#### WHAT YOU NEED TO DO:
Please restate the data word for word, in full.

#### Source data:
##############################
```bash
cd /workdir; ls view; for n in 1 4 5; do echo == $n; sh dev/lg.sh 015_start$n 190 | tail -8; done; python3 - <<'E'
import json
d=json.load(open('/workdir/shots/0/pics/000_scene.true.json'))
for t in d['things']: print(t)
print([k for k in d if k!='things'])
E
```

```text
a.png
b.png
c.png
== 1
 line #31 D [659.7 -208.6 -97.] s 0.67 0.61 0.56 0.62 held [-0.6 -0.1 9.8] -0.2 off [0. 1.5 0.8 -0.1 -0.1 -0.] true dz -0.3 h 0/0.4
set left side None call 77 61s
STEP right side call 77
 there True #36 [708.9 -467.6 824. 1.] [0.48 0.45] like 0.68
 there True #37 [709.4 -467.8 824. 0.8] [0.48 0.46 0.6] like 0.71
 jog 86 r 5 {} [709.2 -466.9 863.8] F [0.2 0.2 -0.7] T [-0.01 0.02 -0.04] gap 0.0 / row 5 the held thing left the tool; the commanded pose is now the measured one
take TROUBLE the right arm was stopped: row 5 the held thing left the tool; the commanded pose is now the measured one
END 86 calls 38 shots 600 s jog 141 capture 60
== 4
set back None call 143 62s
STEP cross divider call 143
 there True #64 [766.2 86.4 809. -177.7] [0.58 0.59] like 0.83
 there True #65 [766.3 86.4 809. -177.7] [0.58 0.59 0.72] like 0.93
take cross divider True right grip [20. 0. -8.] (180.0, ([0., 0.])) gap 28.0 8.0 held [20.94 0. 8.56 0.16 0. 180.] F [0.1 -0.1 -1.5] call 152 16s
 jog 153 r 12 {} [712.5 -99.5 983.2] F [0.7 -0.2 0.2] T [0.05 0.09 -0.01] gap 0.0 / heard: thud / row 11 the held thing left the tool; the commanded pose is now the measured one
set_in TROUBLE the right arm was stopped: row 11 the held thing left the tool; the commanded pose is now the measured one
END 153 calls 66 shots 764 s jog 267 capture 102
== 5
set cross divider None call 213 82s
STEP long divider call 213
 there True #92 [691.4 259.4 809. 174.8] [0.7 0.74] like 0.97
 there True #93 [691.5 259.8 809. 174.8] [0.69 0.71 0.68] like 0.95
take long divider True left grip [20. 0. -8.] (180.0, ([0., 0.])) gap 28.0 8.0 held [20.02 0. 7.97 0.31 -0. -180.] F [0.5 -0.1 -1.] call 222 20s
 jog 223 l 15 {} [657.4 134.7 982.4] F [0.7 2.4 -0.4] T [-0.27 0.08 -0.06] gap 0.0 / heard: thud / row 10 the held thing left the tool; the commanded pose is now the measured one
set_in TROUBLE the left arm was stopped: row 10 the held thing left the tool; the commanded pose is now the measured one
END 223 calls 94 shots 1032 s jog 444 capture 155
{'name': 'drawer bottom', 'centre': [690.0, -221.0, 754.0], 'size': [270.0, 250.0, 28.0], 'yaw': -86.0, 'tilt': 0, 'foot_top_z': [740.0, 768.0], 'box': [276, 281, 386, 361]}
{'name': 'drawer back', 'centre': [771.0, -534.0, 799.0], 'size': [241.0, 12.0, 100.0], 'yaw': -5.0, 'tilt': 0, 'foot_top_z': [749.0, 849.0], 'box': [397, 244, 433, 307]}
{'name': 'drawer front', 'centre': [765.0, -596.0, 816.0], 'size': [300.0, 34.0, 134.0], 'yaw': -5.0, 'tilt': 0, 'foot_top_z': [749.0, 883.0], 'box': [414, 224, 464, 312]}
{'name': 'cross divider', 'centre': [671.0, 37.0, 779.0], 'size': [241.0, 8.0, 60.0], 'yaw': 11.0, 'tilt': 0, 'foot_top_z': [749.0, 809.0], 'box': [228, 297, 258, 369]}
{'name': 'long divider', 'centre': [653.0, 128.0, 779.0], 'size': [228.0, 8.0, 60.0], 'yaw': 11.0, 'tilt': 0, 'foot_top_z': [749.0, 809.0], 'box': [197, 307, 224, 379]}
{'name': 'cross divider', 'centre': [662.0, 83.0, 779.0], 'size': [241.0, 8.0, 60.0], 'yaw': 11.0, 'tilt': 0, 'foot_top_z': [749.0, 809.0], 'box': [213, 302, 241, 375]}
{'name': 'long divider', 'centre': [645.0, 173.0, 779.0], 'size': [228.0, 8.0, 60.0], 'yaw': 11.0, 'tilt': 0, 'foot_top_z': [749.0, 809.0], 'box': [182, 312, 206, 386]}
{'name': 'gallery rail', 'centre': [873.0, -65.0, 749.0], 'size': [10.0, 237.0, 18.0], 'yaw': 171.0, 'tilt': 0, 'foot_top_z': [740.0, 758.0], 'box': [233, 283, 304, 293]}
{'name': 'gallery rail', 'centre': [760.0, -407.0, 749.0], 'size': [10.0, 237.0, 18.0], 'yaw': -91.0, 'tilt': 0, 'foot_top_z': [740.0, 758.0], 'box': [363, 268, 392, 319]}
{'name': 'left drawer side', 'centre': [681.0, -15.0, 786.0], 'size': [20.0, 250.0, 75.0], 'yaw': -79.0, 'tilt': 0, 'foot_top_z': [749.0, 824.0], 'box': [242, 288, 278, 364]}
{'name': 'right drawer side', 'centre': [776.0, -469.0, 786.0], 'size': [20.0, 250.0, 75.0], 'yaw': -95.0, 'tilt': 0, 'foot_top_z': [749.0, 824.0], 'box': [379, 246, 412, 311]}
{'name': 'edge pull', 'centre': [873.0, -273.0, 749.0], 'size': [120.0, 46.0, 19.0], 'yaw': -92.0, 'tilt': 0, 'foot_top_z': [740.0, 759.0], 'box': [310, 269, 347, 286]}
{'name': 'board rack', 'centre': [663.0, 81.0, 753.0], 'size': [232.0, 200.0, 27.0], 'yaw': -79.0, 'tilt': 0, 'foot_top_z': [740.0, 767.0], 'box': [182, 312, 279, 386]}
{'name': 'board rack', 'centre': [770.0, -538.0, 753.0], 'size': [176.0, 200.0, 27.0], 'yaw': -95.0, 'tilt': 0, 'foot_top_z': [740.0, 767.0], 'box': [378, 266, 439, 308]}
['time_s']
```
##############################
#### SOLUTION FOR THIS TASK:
```bash
cd /workdir; ls view; for n in 1 4 5; do echo == $n; sh dev/lg.sh 015_start$n 190 | tail -8; done; python3 - <<'E'
import json
d=json.load(open('/workdir/shots/0/pics/000_scene.true.json'))
for t in d['things']: print(t)
print([k for k in d if k!='things'])
E
```

```text
a.png
b.png
c.png
== 1
 line #31 D [659.7 -208.6 -97.] s 0.67 0.61 0.56 0.62 held [-0.6 -0.1 9.8] -0.2 off [0. 1.5 0.8 -0.1 -0.1 -0.] true dz -0.3 h 0/0.4
set left side None call 77 61s
STEP right side call 77
 there True #36 [708.9 -467.6 824. 1.] [0.48 0.45] like 0.68
 there True #37 [709.4 -467.8 824. 0.8] [0.48 0.46 0.6] like 0.71
 jog 86 r 5 {} [709.2 -466.9 863.8] F [0.2 0.2 -0.7] T [-0.01 0.02 -0.04] gap 0.0 / row 5 the held thing left the tool; the commanded pose is now the measured one
take TROUBLE the right arm was stopped: row 5 the held thing left the tool; the commanded pose is now the measured one
END 86 calls 38 shots 600 s jog 141 capture 60
== 4
set back None call 143 62s
STEP cross divider call 143
 there True #64 [766.2 86.4 809. -177.7] [0.58 0.59] like 0.83
 there True #65 [766.3 86.4 809. -177.7] [0.58 0.59 0.72] like 0.93
take cross divider True right grip [20. 0. -8.] (180.0, ([0., 0.])) gap 28.0 8.0 held [20.94 0. 8.56 0.16 0. 180.] F [0.1 -0.1 -1.5] call 152 16s
 jog 153 r 12 {} [712.5 -99.5 983.2] F [0.7 -0.2 0.2] T [0.05 0.09 -0.01] gap 0.0 / heard: thud / row 11 the held thing left the tool; the commanded pose is now the measured one
set_in TROUBLE the right arm was stopped: row 11 the held thing left the tool; the commanded pose is now the measured one
END 153 calls 66 shots 764 s jog 267 capture 102
== 5
set cross divider None call 213 82s
STEP long divider call 213
 there True #92 [691.4 259.4 809. 174.8] [0.7 0.74] like 0.97
 there True #93 [691.5 259.8 809. 174.8] [0.69 0.71 0.68] like 0.95
take long divider True left grip [20. 0. -8.] (180.0, ([0., 0.])) gap 28.0 8.0 held [20.02 0. 7.97 0.31 -0. -180.] F [0.5 -0.1 -1.] call 222 20s
 jog 223 l 15 {} [657.4 134.7 982.4] F [0.7 2.4 -0.4] T [-0.27 0.08 -0.06] gap 0.0 / heard: thud / row 10 the held thing left the tool; the commanded pose is now the measured one
set_in TROUBLE the left arm was stopped: row 10 the held thing left the tool; the commanded pose is now the measured one
END 223 calls 94 shots 1032 s jog 444 capture 155
{'name': 'drawer bottom', 'centre': [690.0, -221.0, 754.0], 'size': [270.0, 250.0, 28.0], 'yaw': -86.0, 'tilt': 0, 'foot_top_z': [740.0, 768.0], 'box': [276, 281, 386, 361]}
{'name': 'drawer back', 'centre': [771.0, -534.0, 799.0], 'size': [241.0, 12.0, 100.0], 'yaw': -5.0, 'tilt': 0, 'foot_top_z': [749.0, 849.0], 'box': [397, 244, 433, 307]}
{'name': 'drawer front', 'centre': [765.0, -596.0, 816.0], 'size': [300.0, 34.0, 134.0], 'yaw': -5.0, 'tilt': 0, 'foot_top_z': [749.0, 883.0], 'box': [414, 224, 464, 312]}
{'name': 'cross divider', 'centre': [671.0, 37.0, 779.0], 'size': [241.0, 8.0, 60.0], 'yaw': 11.0, 'tilt': 0, 'foot_top_z': [749.0, 809.0], 'box': [228, 297, 258, 369]}
{'name': 'long divider', 'centre': [653.0, 128.0, 779.0], 'size': [228.0, 8.0, 60.0], 'yaw': 11.0, 'tilt': 0, 'foot_top_z': [749.0, 809.0], 'box': [197, 307, 224, 379]}
{'name': 'cross divider', 'centre': [662.0, 83.0, 779.0], 'size': [241.0, 8.0, 60.0], 'yaw': 11.0, 'tilt': 0, 'foot_top_z': [749.0, 809.0], 'box': [213, 302, 241, 375]}
{'name': 'long divider', 'centre': [645.0, 173.0, 779.0], 'size': [228.0, 8.0, 60.0], 'yaw': 11.0, 'tilt': 0, 'foot_top_z': [749.0, 809.0], 'box': [182, 312, 206, 386]}
{'name': 'gallery rail', 'centre': [873.0, -65.0, 749.0], 'size': [10.0, 237.0, 18.0], 'yaw': 171.0, 'tilt': 0, 'foot_top_z': [740.0, 758.0], 'box': [233, 283, 304, 293]}
{'name': 'gallery rail', 'centre': [760.0, -407.0, 749.0], 'size': [10.0, 237.0, 18.0], 'yaw': -91.0, 'tilt': 0, 'foot_top_z': [740.0, 758.0], 'box': [363, 268, 392, 319]}
{'name': 'left drawer side', 'centre': [681.0, -15.0, 786.0], 'size': [20.0, 250.0, 75.0], 'yaw': -79.0, 'tilt': 0, 'foot_top_z': [749.0, 824.0], 'box': [242, 288, 278, 364]}
{'name': 'right drawer side', 'centre': [776.0, -469.0, 786.0], 'size': [20.0, 250.0, 75.0], 'yaw': -95.0, 'tilt': 0, 'foot_top_z': [749.0, 824.0], 'box': [379, 246, 412, 311]}
{'name': 'edge pull', 'centre': [873.0, -273.0, 749.0], 'size': [120.0, 46.0, 19.0], 'yaw': -92.0, 'tilt': 0, 'foot_top_z': [740.0, 759.0], 'box': [310, 269, 347, 286]}
{'name': 'board rack', 'centre': [663.0, 81.0, 753.0], 'size': [232.0, 200.0, 27.0], 'yaw': -79.0, 'tilt': 0, 'foot_top_z': [740.0, 767.0], 'box': [182, 312, 279, 386]}
{'name': 'board rack', 'centre': [770.0, -538.0, 753.0], 'size': [176.0, 200.0, 27.0], 'yaw': -95.0, 'tilt': 0, 'foot_top_z': [740.0, 767.0], 'box': [378, 266, 439, 308]}
['time_s']
```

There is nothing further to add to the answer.